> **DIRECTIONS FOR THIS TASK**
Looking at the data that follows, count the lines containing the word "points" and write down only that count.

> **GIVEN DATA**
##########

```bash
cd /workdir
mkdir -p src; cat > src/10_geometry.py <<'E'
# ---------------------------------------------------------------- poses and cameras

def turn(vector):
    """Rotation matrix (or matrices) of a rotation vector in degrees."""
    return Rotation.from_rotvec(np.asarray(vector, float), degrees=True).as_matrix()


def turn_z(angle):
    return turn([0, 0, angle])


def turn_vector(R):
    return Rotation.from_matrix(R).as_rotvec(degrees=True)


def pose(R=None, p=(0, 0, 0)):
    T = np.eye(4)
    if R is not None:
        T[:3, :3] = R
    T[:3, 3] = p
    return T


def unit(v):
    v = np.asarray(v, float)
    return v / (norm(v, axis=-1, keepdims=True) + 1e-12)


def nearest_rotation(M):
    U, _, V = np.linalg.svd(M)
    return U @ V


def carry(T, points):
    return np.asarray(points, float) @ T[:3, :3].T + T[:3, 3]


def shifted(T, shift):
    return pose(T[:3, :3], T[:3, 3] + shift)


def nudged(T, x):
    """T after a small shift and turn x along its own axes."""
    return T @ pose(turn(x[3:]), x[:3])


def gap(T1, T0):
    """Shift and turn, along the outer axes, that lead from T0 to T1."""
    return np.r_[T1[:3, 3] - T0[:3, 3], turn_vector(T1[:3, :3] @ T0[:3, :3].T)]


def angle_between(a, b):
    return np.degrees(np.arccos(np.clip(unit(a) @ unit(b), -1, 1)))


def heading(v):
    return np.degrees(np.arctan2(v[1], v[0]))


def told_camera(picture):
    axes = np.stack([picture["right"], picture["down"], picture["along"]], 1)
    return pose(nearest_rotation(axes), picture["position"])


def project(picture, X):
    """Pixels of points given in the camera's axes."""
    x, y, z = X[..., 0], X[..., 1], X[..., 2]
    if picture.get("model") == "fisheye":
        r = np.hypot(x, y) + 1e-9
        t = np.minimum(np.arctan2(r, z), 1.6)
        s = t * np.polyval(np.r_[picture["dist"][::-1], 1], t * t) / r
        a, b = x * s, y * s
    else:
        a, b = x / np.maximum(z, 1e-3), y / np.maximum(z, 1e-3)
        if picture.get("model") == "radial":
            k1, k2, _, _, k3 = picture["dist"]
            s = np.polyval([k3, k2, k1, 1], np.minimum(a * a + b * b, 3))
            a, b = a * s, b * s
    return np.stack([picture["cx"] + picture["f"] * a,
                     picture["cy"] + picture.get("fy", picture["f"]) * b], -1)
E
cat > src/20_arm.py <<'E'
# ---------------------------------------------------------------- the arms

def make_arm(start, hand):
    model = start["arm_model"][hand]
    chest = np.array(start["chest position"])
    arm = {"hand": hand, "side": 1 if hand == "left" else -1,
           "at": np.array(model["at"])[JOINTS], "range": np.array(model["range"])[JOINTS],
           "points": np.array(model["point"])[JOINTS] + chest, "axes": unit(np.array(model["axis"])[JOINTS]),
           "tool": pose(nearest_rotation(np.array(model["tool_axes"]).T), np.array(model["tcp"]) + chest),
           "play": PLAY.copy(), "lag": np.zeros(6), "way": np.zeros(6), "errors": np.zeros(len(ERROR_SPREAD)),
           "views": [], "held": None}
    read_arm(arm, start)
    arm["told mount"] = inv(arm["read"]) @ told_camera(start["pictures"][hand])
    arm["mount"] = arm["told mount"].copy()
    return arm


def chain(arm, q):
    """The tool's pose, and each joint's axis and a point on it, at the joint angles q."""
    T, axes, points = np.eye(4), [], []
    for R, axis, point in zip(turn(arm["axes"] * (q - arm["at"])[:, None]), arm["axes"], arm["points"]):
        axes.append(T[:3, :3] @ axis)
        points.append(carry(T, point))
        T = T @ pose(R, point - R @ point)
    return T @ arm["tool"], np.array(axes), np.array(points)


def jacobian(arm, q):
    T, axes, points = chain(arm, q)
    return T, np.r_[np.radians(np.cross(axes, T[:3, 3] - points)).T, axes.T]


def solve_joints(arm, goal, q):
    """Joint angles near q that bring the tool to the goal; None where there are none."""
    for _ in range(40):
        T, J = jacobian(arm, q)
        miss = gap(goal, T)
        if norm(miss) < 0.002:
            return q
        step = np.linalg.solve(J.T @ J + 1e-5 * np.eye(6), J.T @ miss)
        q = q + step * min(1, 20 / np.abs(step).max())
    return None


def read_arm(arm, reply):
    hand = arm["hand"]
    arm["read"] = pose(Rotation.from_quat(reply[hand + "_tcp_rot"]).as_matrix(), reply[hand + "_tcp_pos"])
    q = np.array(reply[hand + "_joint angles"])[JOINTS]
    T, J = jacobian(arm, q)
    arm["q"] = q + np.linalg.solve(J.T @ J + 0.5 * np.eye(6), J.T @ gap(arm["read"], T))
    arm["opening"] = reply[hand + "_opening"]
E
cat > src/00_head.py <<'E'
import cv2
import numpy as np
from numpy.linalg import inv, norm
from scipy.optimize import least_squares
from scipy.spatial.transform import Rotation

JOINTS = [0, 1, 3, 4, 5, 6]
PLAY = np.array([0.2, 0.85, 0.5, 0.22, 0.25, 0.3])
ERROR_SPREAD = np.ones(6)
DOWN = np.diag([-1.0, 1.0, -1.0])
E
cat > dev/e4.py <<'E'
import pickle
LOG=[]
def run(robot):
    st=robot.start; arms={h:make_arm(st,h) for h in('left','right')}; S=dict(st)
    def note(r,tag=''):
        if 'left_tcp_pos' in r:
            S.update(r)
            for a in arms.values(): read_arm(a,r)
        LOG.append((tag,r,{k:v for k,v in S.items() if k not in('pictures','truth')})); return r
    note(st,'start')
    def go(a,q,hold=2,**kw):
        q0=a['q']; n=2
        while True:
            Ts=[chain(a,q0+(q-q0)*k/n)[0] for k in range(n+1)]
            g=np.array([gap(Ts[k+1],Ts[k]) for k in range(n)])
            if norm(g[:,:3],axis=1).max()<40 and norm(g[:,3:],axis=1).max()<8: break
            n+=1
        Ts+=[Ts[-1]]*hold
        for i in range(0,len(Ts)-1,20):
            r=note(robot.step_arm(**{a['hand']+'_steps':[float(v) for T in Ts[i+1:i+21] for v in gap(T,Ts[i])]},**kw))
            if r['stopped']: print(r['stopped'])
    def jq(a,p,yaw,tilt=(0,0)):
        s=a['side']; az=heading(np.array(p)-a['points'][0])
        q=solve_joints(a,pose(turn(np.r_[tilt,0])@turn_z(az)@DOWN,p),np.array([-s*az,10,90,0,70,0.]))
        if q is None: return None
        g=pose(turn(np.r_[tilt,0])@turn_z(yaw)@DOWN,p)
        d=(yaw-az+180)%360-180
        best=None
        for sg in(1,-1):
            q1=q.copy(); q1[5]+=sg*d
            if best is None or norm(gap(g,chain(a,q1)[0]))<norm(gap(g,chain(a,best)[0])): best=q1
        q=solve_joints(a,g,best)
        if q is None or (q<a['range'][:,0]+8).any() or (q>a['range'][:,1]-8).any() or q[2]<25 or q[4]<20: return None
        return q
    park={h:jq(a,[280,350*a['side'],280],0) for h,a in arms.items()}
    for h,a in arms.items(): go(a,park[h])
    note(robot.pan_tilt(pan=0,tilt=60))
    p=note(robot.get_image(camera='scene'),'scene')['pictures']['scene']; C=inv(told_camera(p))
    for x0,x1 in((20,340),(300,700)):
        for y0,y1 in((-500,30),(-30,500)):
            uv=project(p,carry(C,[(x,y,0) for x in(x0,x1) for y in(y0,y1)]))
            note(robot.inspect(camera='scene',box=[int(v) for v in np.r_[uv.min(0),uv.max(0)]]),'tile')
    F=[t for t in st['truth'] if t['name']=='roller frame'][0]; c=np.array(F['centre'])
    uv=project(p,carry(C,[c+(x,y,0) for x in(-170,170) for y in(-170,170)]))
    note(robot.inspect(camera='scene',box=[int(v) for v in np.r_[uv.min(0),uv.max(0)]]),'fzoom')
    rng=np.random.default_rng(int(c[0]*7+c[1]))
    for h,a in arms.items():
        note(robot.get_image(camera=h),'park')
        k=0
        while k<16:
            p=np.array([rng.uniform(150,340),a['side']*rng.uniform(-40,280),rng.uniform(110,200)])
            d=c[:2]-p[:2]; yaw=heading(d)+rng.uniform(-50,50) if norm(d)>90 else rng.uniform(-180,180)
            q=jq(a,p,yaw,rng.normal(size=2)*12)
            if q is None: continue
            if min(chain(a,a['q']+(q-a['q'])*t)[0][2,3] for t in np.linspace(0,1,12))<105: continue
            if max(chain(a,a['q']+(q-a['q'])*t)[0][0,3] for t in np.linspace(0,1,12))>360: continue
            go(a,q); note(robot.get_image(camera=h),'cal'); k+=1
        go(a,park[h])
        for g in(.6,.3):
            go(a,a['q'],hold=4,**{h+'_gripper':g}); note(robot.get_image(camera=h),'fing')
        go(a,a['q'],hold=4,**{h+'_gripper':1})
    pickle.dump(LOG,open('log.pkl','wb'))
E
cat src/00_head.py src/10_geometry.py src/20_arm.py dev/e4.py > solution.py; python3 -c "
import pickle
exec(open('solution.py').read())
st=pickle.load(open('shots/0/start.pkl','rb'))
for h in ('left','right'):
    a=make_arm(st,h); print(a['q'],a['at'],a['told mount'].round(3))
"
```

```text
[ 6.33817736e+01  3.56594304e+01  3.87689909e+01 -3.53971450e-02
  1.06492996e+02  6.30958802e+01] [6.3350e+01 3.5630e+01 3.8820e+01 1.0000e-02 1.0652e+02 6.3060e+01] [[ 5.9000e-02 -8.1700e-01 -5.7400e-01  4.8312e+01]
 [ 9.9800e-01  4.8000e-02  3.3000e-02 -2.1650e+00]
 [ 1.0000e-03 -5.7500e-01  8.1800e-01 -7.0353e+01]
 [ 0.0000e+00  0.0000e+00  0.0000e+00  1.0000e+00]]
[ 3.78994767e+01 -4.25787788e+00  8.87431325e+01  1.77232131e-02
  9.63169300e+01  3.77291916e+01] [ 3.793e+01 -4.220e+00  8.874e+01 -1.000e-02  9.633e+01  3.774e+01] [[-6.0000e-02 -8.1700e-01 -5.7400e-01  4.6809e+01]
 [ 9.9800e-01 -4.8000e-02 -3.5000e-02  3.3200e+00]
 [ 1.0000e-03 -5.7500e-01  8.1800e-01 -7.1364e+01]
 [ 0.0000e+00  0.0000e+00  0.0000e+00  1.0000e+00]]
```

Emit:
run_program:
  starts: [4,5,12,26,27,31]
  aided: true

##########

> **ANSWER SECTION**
11